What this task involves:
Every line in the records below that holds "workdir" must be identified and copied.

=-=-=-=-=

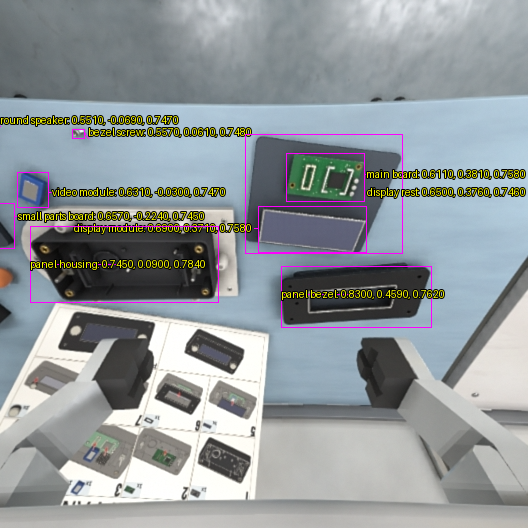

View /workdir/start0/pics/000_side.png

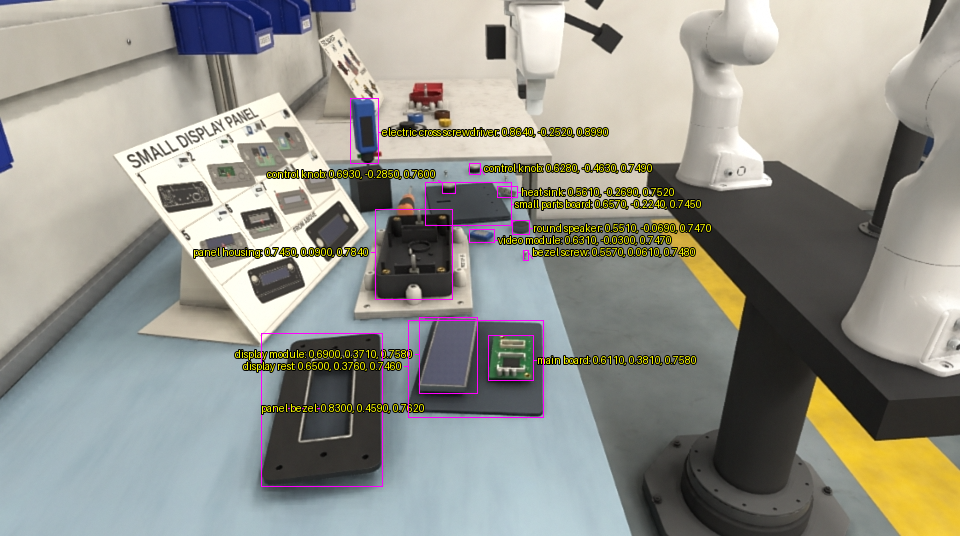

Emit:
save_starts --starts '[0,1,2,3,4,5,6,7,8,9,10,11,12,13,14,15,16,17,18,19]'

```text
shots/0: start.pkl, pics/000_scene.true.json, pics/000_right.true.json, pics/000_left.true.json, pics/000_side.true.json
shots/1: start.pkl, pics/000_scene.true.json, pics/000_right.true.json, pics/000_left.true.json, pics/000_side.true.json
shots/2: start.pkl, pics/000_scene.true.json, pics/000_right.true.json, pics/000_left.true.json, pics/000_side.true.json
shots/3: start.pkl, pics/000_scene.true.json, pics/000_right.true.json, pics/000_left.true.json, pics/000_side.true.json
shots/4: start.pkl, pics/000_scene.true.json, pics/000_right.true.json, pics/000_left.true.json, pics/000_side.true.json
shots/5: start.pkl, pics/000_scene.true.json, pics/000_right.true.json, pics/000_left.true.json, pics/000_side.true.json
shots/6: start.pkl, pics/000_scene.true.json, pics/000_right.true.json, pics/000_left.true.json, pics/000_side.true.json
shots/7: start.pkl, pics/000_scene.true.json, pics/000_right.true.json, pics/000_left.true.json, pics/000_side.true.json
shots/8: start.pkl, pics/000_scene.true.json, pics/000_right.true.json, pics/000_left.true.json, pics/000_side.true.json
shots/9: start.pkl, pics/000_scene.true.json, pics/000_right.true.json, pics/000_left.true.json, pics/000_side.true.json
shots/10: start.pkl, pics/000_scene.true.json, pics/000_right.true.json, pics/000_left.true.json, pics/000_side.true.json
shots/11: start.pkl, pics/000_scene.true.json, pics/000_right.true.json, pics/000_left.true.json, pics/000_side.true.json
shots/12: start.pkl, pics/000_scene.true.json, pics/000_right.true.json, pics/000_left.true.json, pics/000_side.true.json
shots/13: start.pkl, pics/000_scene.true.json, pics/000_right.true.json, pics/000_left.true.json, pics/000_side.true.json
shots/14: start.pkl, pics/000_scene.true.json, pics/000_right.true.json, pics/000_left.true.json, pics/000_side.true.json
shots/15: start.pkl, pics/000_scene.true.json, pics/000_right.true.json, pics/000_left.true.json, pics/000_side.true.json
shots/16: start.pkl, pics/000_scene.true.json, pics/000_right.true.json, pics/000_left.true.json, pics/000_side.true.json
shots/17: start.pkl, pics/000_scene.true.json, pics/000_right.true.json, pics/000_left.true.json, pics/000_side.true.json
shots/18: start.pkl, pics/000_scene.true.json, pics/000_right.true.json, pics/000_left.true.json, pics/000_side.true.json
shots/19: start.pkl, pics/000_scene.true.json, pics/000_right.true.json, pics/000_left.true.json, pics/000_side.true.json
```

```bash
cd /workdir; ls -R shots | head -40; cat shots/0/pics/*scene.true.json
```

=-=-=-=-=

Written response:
View /workdir/start0/pics/000_side.png
cd /workdir; ls -R shots | head -40; cat shots/0/pics/*scene.true.json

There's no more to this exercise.